- IATA: none; ICAO: none; TC LID: CJV5;

Summary
- Airport type: Public
- Operator: Town of Neepawa
- Location: Municipality of North Cypress-Langford, near Neepawa, Manitoba
- Time zone: CST (UTC−06:00)
- • Summer (DST): CDT (UTC−05:00)
- Elevation AMSL: 1,277 ft / 389 m
- Coordinates: 50°13′57″N 099°30′36″W﻿ / ﻿50.23250°N 99.51000°W

Map
- CJV5 Location in Manitoba CJV5 CJV5 (Canada)

Runways
| Direction | Length |  | Surface |
| ft | m |
| 04/22 | 3,507 | 1,069 | Asphalt |
- Source: Canada Flight Supplement

= Neepawa Airport =

Airport in Manitoba, Canada

Neepawa Airport is located 1.7 NM west of Neepawa, Manitoba, Canada, immediately north of the Yellowhead Highway.

The airport is operated by the town of Neepawa. It is used by owners of light and ultralight aircraft, chiefly for pleasure flying and crop dusting. The airport has also been employed for hanglider training. The property supports several light industrial enterprises.

== History ==
The present-day airport building was originally the RCAF Station Neepawa, constructed during the Second World War under the British Commonwealth Air Training Plan (BCATP). It was one of many dozens of Canadian airports once used to train pilots and other air crew for the Royal Air Force and other British Commonwealth air forces.

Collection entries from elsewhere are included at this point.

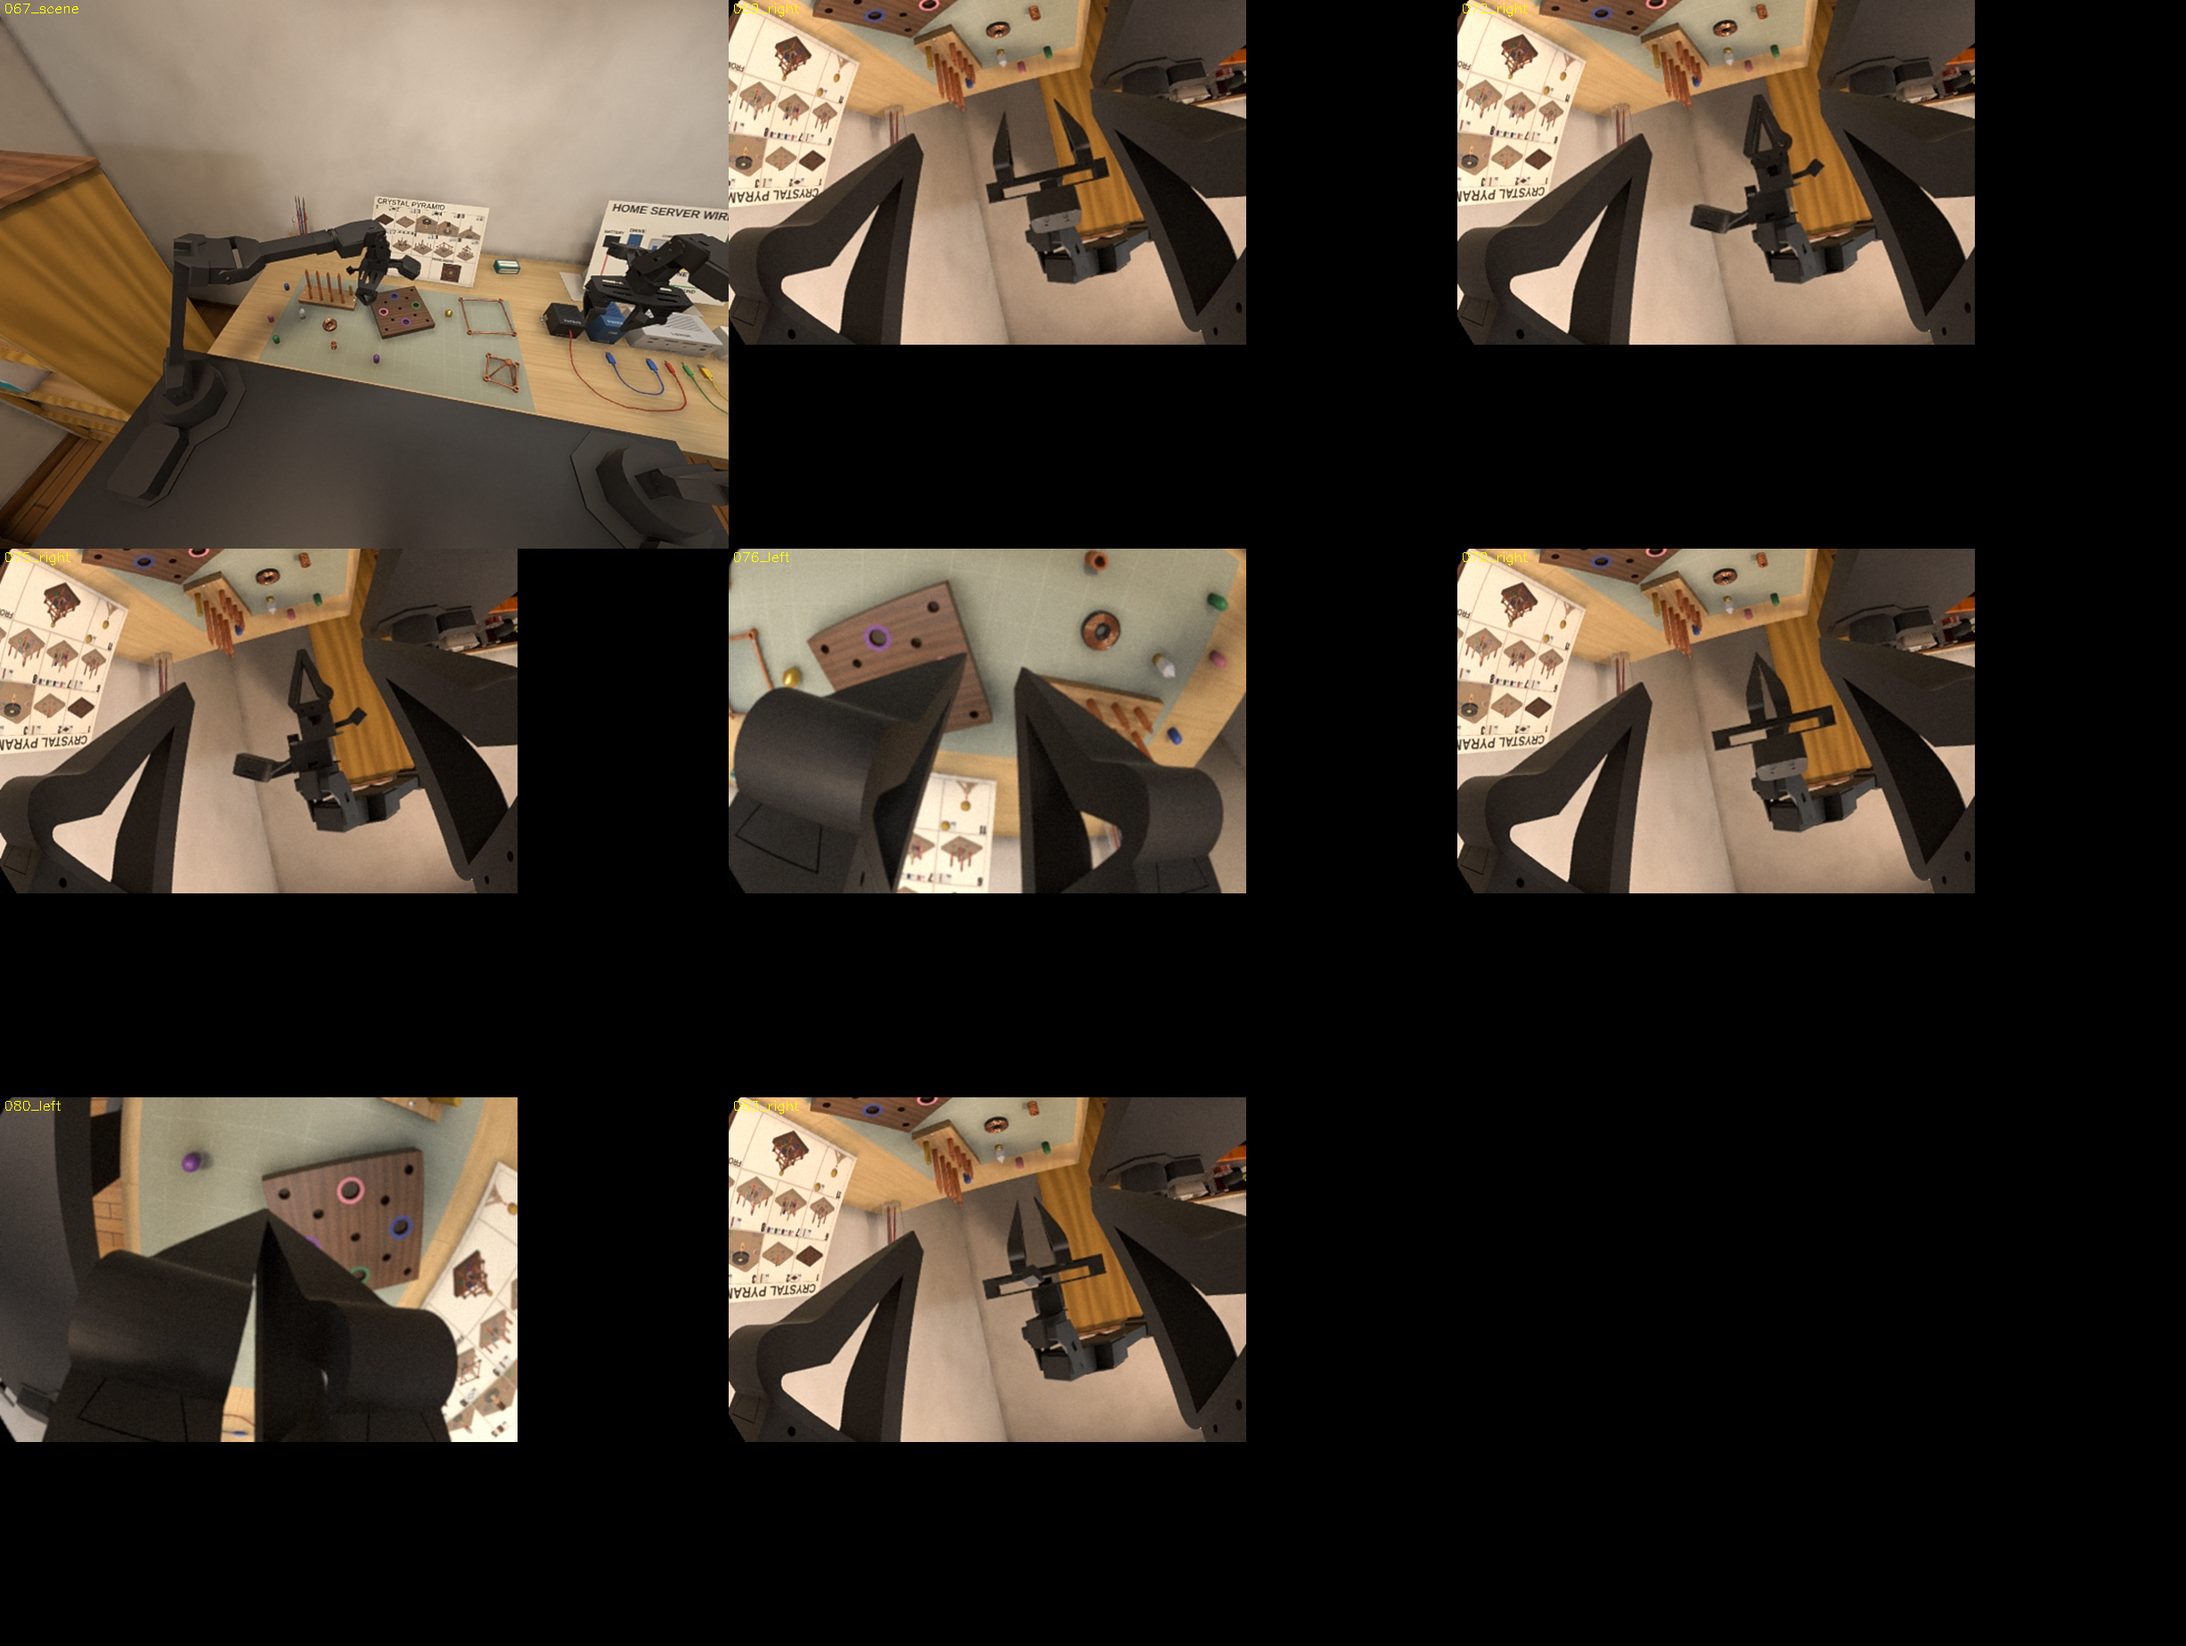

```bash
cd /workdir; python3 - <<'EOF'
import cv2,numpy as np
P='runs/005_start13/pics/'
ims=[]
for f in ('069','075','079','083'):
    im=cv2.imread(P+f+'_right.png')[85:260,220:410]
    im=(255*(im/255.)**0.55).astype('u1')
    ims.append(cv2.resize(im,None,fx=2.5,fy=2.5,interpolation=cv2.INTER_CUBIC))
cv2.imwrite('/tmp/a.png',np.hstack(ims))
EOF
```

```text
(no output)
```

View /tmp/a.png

Tens of thousands of eager BCATP trainees from across the globe spent time in and around small towns throughout Canada, often experiencing severe winter weather for the first time. Their lives in Manitoba, on and off base, are dramatized in the 1993 film For the Moment, starring New Zealand actor Russell Crowe.

After the war until the 1960s, the original control tower was operated in support of civil aviation by the Canadian Department of Transport. Other airport facilities, including a hangar and a rifle range, continued for some years to serve Squadron 9 of the Royal Canadian Air Cadets and the local militia organization. Many of the original wooden buildings have since been demolished.